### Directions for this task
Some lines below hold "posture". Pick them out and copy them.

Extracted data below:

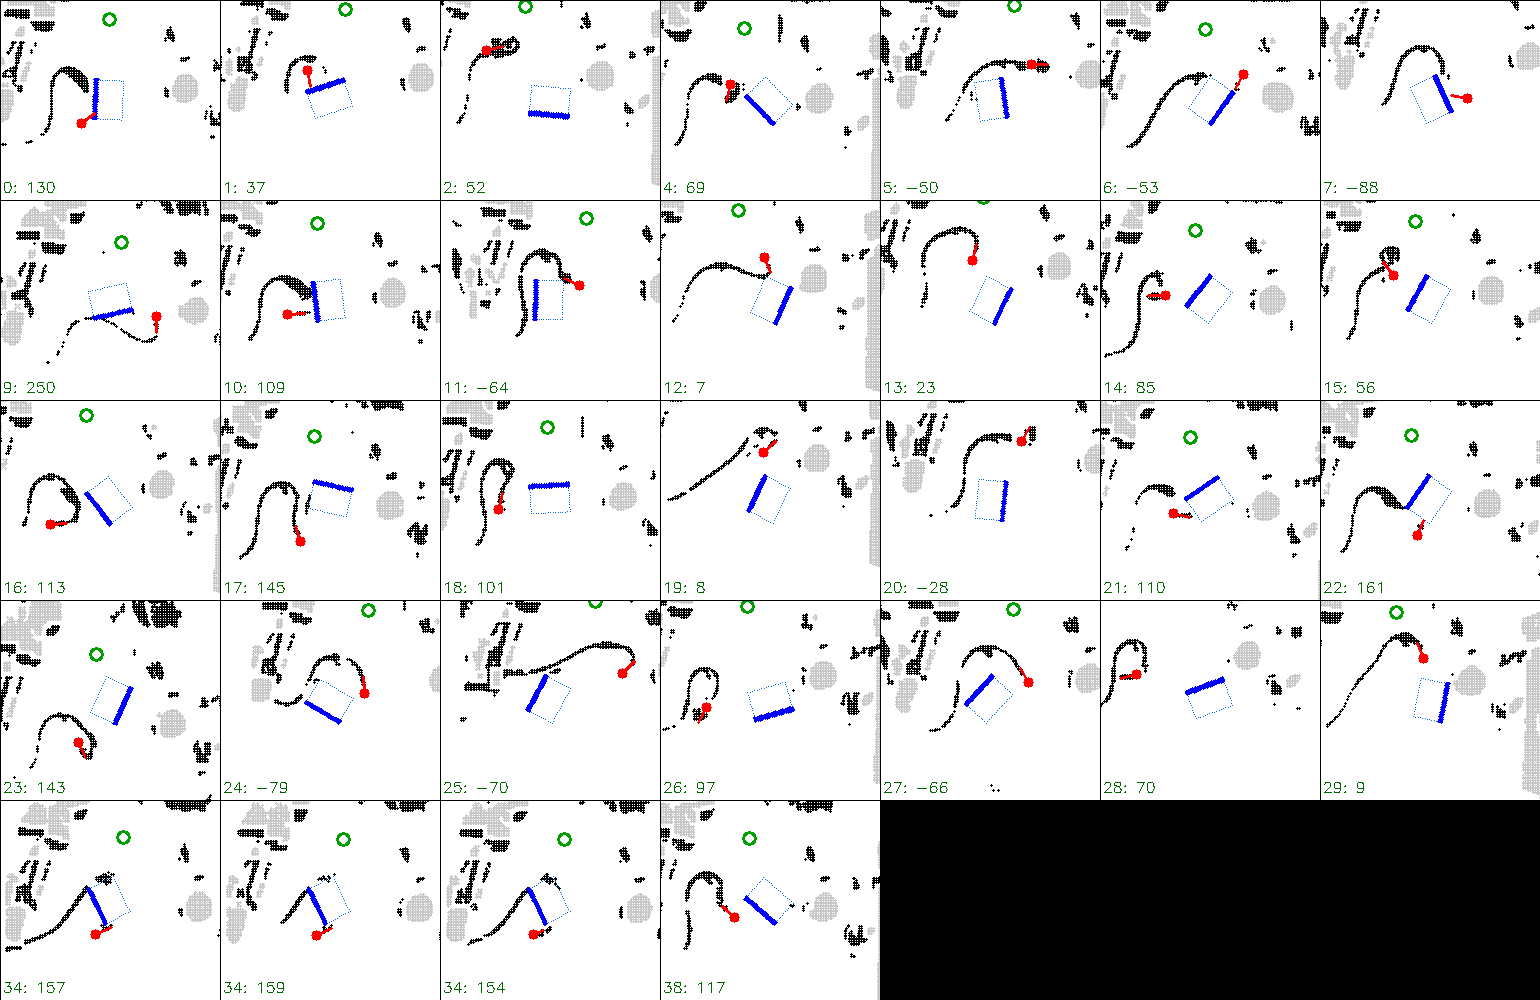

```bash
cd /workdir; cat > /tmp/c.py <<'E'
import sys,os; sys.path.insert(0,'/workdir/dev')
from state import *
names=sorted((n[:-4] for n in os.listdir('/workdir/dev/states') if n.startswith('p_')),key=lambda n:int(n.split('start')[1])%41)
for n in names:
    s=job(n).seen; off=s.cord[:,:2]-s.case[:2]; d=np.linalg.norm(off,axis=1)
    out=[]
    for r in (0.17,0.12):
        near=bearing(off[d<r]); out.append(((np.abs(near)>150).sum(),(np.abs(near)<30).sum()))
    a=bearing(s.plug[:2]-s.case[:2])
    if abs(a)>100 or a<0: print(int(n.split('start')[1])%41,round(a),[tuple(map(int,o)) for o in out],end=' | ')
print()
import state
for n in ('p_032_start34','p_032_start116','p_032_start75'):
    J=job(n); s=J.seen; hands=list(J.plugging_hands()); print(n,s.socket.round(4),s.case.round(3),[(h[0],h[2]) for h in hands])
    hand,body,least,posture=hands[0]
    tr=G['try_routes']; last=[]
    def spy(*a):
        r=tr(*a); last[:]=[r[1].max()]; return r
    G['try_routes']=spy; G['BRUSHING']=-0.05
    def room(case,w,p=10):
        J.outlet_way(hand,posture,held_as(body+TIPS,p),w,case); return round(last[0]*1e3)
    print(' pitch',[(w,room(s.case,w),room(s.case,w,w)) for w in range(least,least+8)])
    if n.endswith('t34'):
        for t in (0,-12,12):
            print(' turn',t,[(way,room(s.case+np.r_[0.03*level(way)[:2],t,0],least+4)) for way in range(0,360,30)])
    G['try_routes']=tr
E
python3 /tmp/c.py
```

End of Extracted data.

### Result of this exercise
    hand,body,least,posture=hands[0]
        J.outlet_way(hand,posture,held_as(body+TIPS,p),w,case); return round(last[0]*1e3)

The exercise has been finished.